Y es para mear y no echar gota. Ese afán de perseverar eternamente que tales vicios han mostrado a lo largo de la historia. Qué manía con perdurar. Pero aunque se empe­ñan, como es normal, no pueden durar siempre. Y tarde o temprano caen, pierden el poder de religioni­zación, la gente se descincha, y se convierten en lo que son, cuentos chi­nos, en lo que últimamente se viene llamando mitología. Gilipollauras que casi siempre han costado mucha sangre. Y ante este hecho real dos cosas me asombran ahora mismo. Una: la cantidad de tontos del culo que hayan muerto por ellas; y las de los hijos de puta que por ellas hayan matado. La cantidad de guerras, de sufrimientos, de putadas infligidas, de torturados, de ejecutados de manera atroz, en nombre del chocho virgen de la supuesta madre de tal dios, o de la unicidad de un dios u otro, o de si resulta que son tres distintos y uno sólo verdadero. Hay que estar majara y tener mu mala sangre.  O por Venus o por Zeus, por Marduk o por Odín, por Jeová por Alá por Cristo o por su putísima madre. O por etc. etc., da igual es obvio que todos son lo mismo de verdaderos. Y dos: la imbeci­lidad que demuestra el rebaño poniéndose encima nada más matar a un diosucho de esos a otro exactamente igual. Y hala, a matar, a putear y a seguir haciéndose la vida imposible los unos a los otros, porque este dios nuevo si que es el verdadero y además único y en nombre de él hay que limpiarse a todo el que no esté religionado con la nueva religión. Y por su­puesto después, que otra cosa cabía esperar, el nuevo dios se muere y va y se convierte en mito, en el que cuesta trabajo creer que alguna vez alguien creyera. Pero entonces van y ponen a otro, no hay problema, y esta vez sique sique verdadero. 

     Hombre por díos, me cago en dios, ¿cómo podéis hacer eso en el nombre de dios? Por favor, un poquito de respeto, que os va a castigar, si es que existe.

 

Pero, menos mal, en todas las épocas hay de todo. Yo creo que incluso en la edad de las cavernas había ya los mismos clichés que ahora. En esencia el rollo social era ya el mismo. O sea, había listos y tontos, buenos y malos, jefes y siervos. Y los jefes se aliaban con los magos para conseguir que los tontos y los siervos hicieran lo que a ellos les conviniera, o conviniese al interés social que ellos promulgaban, y que siempre venían a decir que lo hacían en nombre de dios. Y luego creaban los esbirros, por si alguno llegaba y decía, oye, que yo no soy tonto. Y habría jefes y magos tontos que se creyeran incluso a sí mismos y jefes y magos cínicos que supieran muy bien de lo que trataban sus dogmas, riéndose así, de los siervos tontos, de los siervos listos, de los magos de los jefes y hasta de su propia sombra. Esos, la verdad, son los que más me han interesado en la historia.

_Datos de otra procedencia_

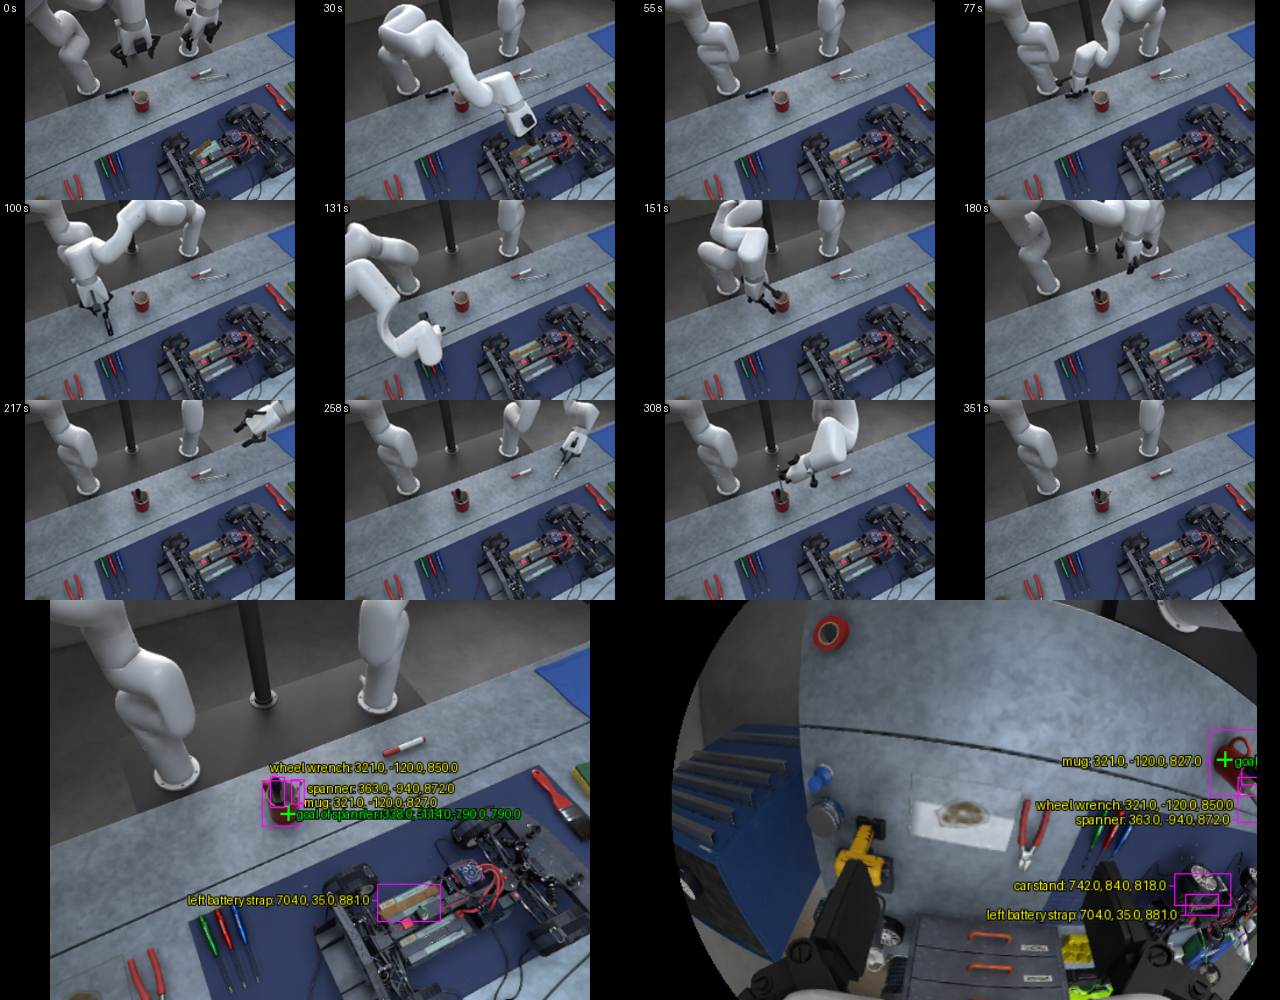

Y también ha habido siempre individuos campechanos, rasos y afables, a menudo vulgares e insignificantes dentro del sistema, que habrán mirado a la máquina social que soportaran y habrán dicho: anda que no tienen morro. En todas las épocas. De eso estoy seguro. Del mismo modo que ha habido gilipollas que han creído en lo que les contaban de Venus y Zeus, de Rá y de Osiris, de Cristo y la Virgen, de Buda y Alá y Krisna y Bongolongo, y de cualquier otra cosa que les hayan contado y que les cuenten, en todas la épocas hay y habrá gente como yo, como nosotros, que sean inmunes a ese engaño y empleen el tiempo que les ha sido dado para intentar comprender lo que de verdad importa. Al igual que siempre ha habido marmitones, siempre ha habido espíritus libres. Y el comprender esa realidad me sosiega enormemente.

Y así es.

Y sé por cierto también que es cierto que las religiones, unas más y otras menos, a fuerza de jugar con lo sagrado, por un lado son la propia negación de lo que sagrado sea, pero por otro, unas más y otras menos, todas recogen en algo esa ansia que por lo sagrado tengan el conjunto de sus fieles. Es normal y hay que tenerlo en cuenta. Pero también hay que tener en cuenta que ese fenómeno existe en todos los ritos. Se me ocurre traer aquí ahora, para poner el punto en la i y el dedo en la llaga, alguno de los sacrificios humanos que en la historia hayan sido.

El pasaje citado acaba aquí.